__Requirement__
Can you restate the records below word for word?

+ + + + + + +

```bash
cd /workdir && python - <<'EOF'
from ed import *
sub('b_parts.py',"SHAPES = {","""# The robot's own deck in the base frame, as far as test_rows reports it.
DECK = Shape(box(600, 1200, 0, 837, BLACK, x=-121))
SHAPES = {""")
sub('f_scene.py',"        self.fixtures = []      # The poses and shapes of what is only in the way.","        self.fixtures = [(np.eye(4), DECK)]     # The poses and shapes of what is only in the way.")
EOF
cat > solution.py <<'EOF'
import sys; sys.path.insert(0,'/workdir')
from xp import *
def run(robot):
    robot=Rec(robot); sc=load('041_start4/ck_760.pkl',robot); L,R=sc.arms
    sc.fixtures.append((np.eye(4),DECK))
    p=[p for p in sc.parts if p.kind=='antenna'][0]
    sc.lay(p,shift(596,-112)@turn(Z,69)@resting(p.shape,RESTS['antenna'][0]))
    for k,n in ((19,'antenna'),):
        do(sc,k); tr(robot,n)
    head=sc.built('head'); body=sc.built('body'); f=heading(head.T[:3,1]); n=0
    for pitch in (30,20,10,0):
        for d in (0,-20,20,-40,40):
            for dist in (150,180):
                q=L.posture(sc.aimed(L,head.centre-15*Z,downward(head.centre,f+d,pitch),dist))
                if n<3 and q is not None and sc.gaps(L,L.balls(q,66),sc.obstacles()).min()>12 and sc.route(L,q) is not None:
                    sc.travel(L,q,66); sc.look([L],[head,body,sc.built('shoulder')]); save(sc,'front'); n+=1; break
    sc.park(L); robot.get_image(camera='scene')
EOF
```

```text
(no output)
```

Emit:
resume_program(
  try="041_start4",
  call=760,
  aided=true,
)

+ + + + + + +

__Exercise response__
```bash
cd /workdir && python - <<'EOF'
from ed import *
sub('b_parts.py',"SHAPES = {","""# The robot's own deck in the base frame, as far as test_rows reports it.
DECK = Shape(box(600, 1200, 0, 837, BLACK, x=-121))
SHAPES = {""")
sub('f_scene.py',"        self.fixtures = []      # The poses and shapes of what is only in the way.","        self.fixtures = [(np.eye(4), DECK)]     # The poses and shapes of what is only in the way.")
EOF
cat > solution.py <<'EOF'
import sys; sys.path.insert(0,'/workdir')
from xp import *
def run(robot):
    robot=Rec(robot); sc=load('041_start4/ck_760.pkl',robot); L,R=sc.arms
    sc.fixtures.append((np.eye(4),DECK))
    p=[p for p in sc.parts if p.kind=='antenna'][0]
    sc.lay(p,shift(596,-112)@turn(Z,69)@resting(p.shape,RESTS['antenna'][0]))
    for k,n in ((19,'antenna'),):
        do(sc,k); tr(robot,n)
    head=sc.built('head'); body=sc.built('body'); f=heading(head.T[:3,1]); n=0
    for pitch in (30,20,10,0):
        for d in (0,-20,20,-40,40):
            for dist in (150,180):
                q=L.posture(sc.aimed(L,head.centre-15*Z,downward(head.centre,f+d,pitch),dist))
                if n<3 and q is not None and sc.gaps(L,L.balls(q,66),sc.obstacles()).min()>12 and sc.route(L,q) is not None:
                    sc.travel(L,q,66); sc.look([L],[head,body,sc.built('shoulder')]); save(sc,'front'); n+=1; break
    sc.park(L); robot.get_image(camera='scene')
EOF
```

```text
(no output)
```

Emit:
resume_program(
  try="041_start4",
  call=760,
  aided=true,
)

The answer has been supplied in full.